Frage an Erhard Grundl von Sami A. bezüglich Familie
Sehr geehrter Herr Grundl,
da Sie Abgeordneter eines bayerischen Wahlkreises sind und ich leidliche Erfahrungen an bayerischen Gerichten (FG Amberg und OLG Nürnberg) hinsichtlich der familienrechtlichen Situation sammeln konnte, interessiert mich Ihre Haltung zu zwei familienrechtlichen Themen besonders.
1. Strafbarkeit von Umgangsboykott
In Frankreich wird Umgangsboykott strafrechtlich verfolgt (Code Pénal Article 227-5). In Deutschland hingegen, kann man mit § 1684 (2) BGB als Grundlage nur zivilrechtlich dagegen angehen. In der Praxis ist es allerdings so, daß der anzeigende Part in familienrechtlichen Fällen den Ruf eines Querulanten bekommt, was den Paragraphen somit überflüssig macht. Meiner Meinung nach ist dies ein Indikator dafür, daß in diesem Aspekt die Beziehung des Kindes zu seinen Eltern vom französischen Staat als schützenswerter angesehen wird, als es der deutsche Staat tut.
Wie stehen Sie zu einer Einführung eines solchen strafgesetzlichen Paragraphen? Würden Sie selber einen solchen Gesetzesantrag vorbringen?
2. Automatische geteilte Sorge ab Geburt für unverheiratete Paare
Die Sorgerechtsregelung bei unverheirateten Paaren ist für Männer sehr nachteilhaft. Männer sind in der Regel vom Wohlwollen der Mutter abhängig, ohne Einverständnis der Mutter ist die Erlangung der geteilten Sorge nicht möglich. Ich sehe darin weder die Gleichberechtigung zwischen Mann und Frau verwirklicht (Art. 3 (2) GG), noch sehe ich darin, daß andere Modelle des Zusammenlebens respektiert werden. Dabei ist es ausdrücklich im Koalitionsvertrag festgehalten, daß kein Familienmodell vorgeschrieben wird (siehe Seite 19 des Koalitionsvertrags).
Welch enorme Auswirkung diese gesetzliche Schieflage hat, wird durch den bekannten und skandalösen Fall Görgülü deutlich.
Darüberhinaus ist in Frankreich die gemeinsame Sorge ab Geburt bereits jetzt Realität.
Wie stehen Sie zur geteilten Sorge ab Geburt des Kindes bei unverheirateten Paaren?
Mit freundlichen Grüßen,
S. A.
Sehr geehrter Herr Awad,
zu Ihrer ersten Frage nach der Strafbarkeit von Umgangsboykott:
Das Strafrecht ist nach meiner Meinung sicher nicht der geeignete Ort, um Umgangskonflikte zu lösen.
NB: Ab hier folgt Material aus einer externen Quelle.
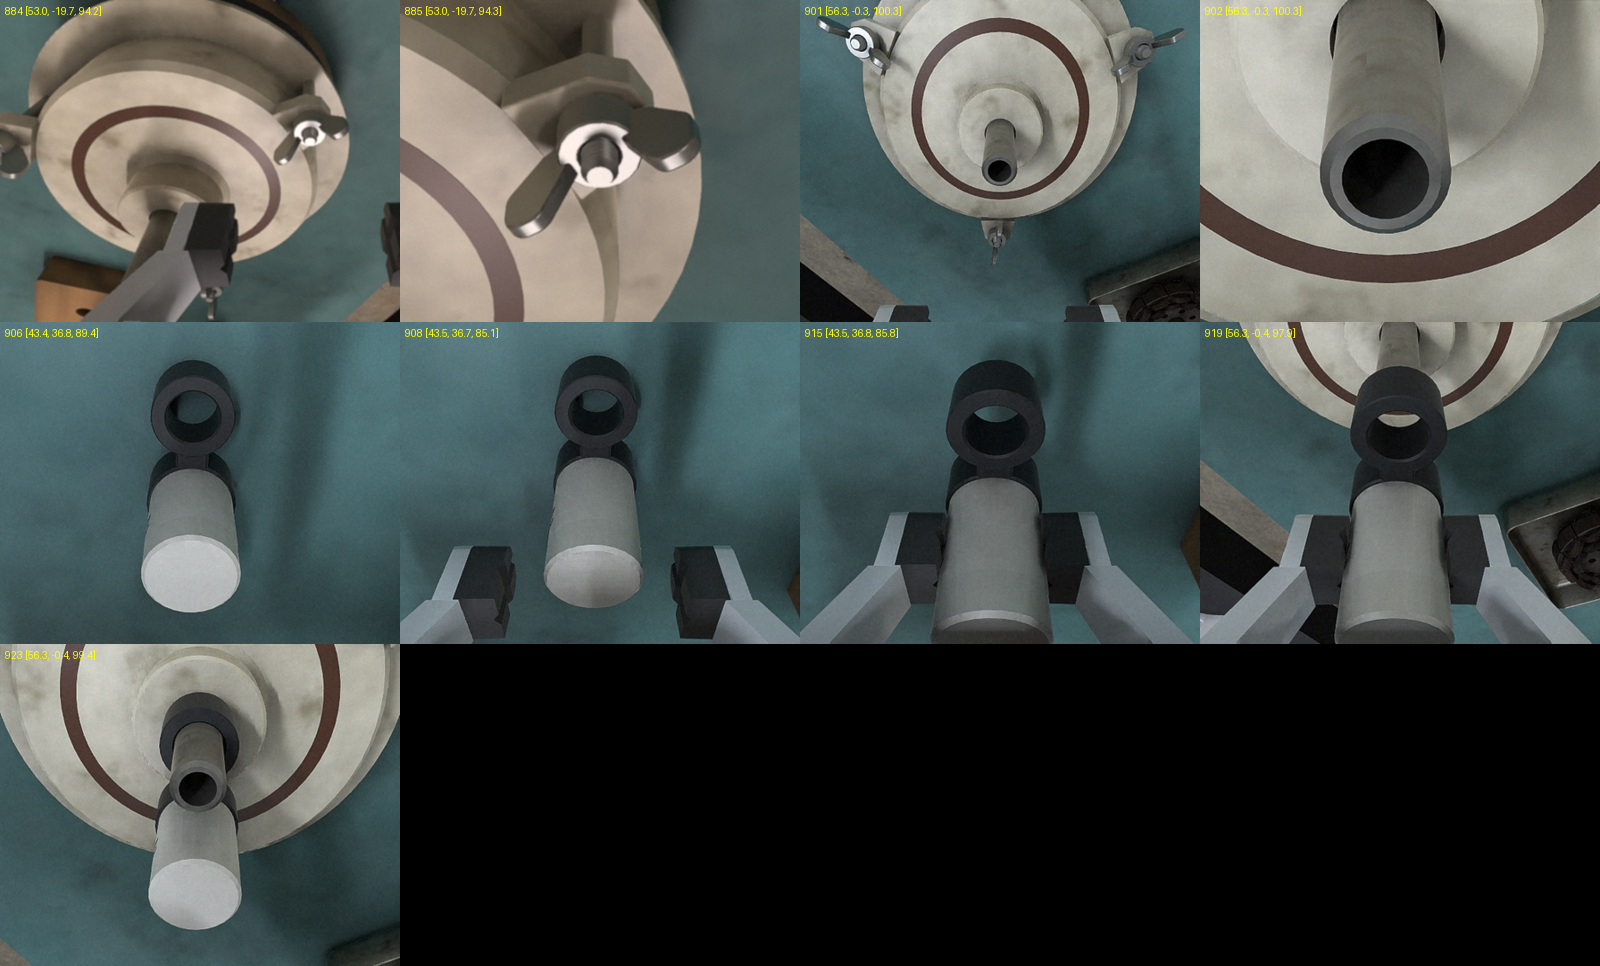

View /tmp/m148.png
Ich glaube nicht, dass eine eventuelle Gefängnisstrafe für ein Elternteil dem Kindeswohl dient. Es gibt in Deutschland eine Vielzahl an Unterstützungs- und Beratungsangebote für Eltern und Kinder während und nach der Trennung. Die Wahrnehmung solcher Angebote wirkt sich meist positiv auf die weitere Entwicklung der Familie und das Wohlbefinden der Kinder aus. Ich sehe jedoch, dass diese Angebote dem Bedarf bei weitem noch nicht entsprechen und Bündnis 90/Die Grünen engagieren sich vielerorts für den Ausbau und die Verstetigung der Finanzierung der Angebote.
Wird der Umgang vereitelt, ist dies ein schwer lösbares und gravierendes Problem: Für dieses Problem haben wir innerhalb der Fraktion und der Partei große Aufmerksamkeit und stehen seit Jahren im intensiven Austausch mit den Expert*innen und Fachverbänden, wie sich die Situation für die Beteiligten, allen voran für die Kinder verbessern lässt.
Zu Ihrer zweiten Frage bezüglich der automatische geteilten Sorge ab Geburt für unverheiratete Paare:
Kinder haben grundsätzlich ein Recht auf beide Eltern. Ich finde, dass davon nur in kindeswohlgefährdenden Ausnahmefällen abzusehen ist. Im Kern muss es daher darum gehen, auch bei Trennung und Scheidung beide Eltern zu befähigen, ihre Elternrolle zum Wohle des Kindes wahrzunehmen. Familienunterstützende Dienste und Beratungseinrichtungen können hier gute Unterstützung leisten. Die gesetzlichen Regelungen sind aus meiner Sicht ausreichend.